The dangers, the losses, are no less evident. When a language dies, a total vision of life, of reality, of consciousness - a vision like no other - dies with it. When a language is swept away or reduced to impotence by the planetary idiom, an irreparable diminution occurs in the fabric of human creativity, of the ways in which we can experience the verb "to hope". There are no "small languages". Certain languages in the Kalahari desert comprise more nuances of futurity, of the subjunctive, than were available to Aristotle. Far from being a curse, "Babel" has, in fact, been the very foundation of human creativity, the richness of the mind as it maps different models of being. (I have tried to show this throughout my entire work.) Even more drastically than the destruction of flora and fauna now taking place, the elimination of human tongues - there are an estimated five thousand left of what may, recently still, have been some twenty-thousand - threatens to vulgarize, to standardize, the social, the inward resources of the human race.

Thus, I know of no more urgent problem than that of the preservation of what is left of the Pentecostal gift of tongues. Of the défense et illustration, to use a famous Renaissance phrase, of each and every language, however reduced the number of its native speakers, however modest its economic and territorial matrix. To learn a language, to read its classics, to help in its survival is, at however modest a scale, to be more than oneself.

Yet here lies the contradiction. Linguistic autonomy, the determination of ethnic speakers to preserve their identity, to keep alive their inheritance under pressure of a more and more standardized planetary order, is also a source of hatred and violence. A little more than half a century after the massacres and suicidal barbarities of two world wars, our Europe is again rife with ethnic conflicts.
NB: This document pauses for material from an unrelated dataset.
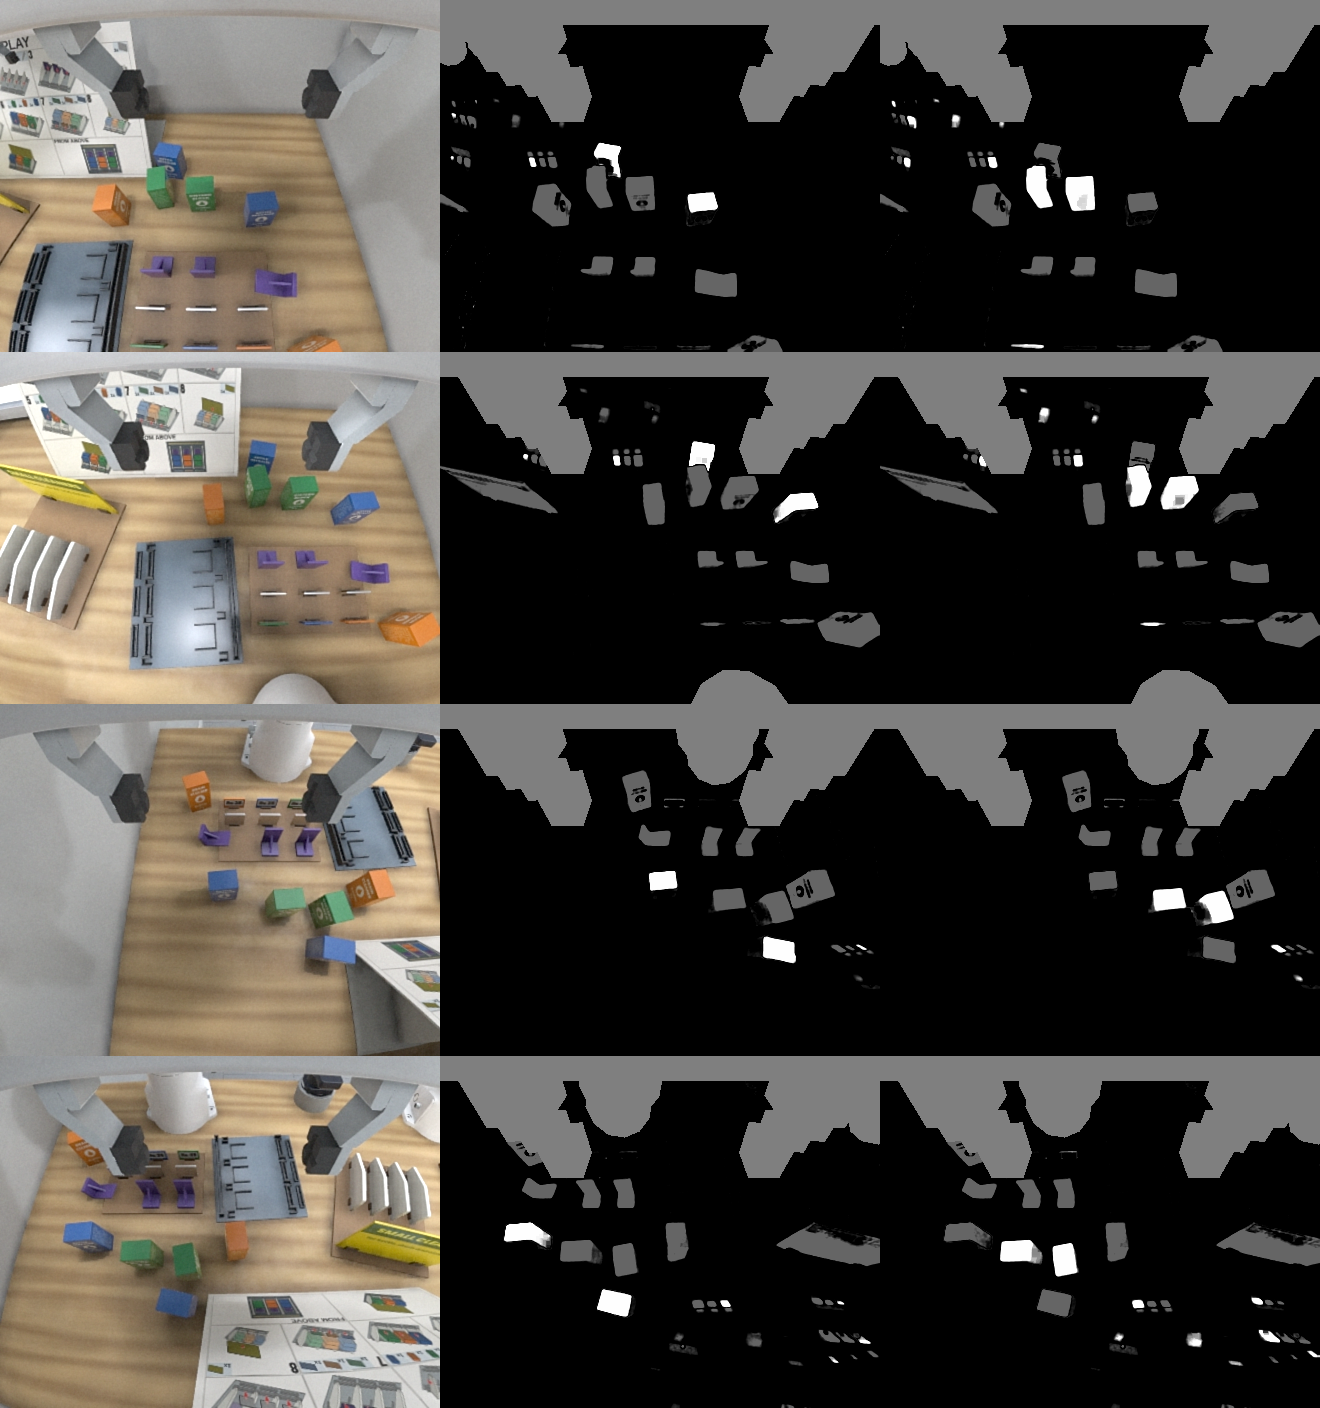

In these, languages play a crucial, atavistic rôle. "Ethnic cleansing" - a hideous phrase - is often triggered by and organized around linguistic cleansing. Totalitarian and racist interests prohibit the teaching, the publication of minority languages. They seek to uproot the strengths of remembrance and of hope inherent in a language. It is not, in Oviedo, that I need say more about the Balkans, about Northern Ireland or about tragedies closer to here.

How are we to handle these fateful contradictions? How are we to reconcile the indispensable instrument of human creativity and the dynamics of history implicit in a language with the need, equally indispensable, of co-existence, of ethnic tolerance and co-operation? Only education, only a multilingualism allowed, encouraged in early childhood, in primary schooling, holds out any chance of a solution. Precisely because Spanish is at this time second only to Anglo-American in its expansionist genius - witness the Hispanic United States - yet is, at the very same time, subject to bitter internal conflicts and claims for local independence and apartheid, this intractable paradox and problem has its special immediacy here.

I have no answer. A global mass-media créole founded on American English is a soul-destroying prospect. So is the continuation of inflamed regionalism and language-hatreds. May those wiser than myself address this issue. It is urgent.

I mean that, under circumstances as they stand, some problems are larger than our brains. That might be a cause for concern, but it is also a source of hope.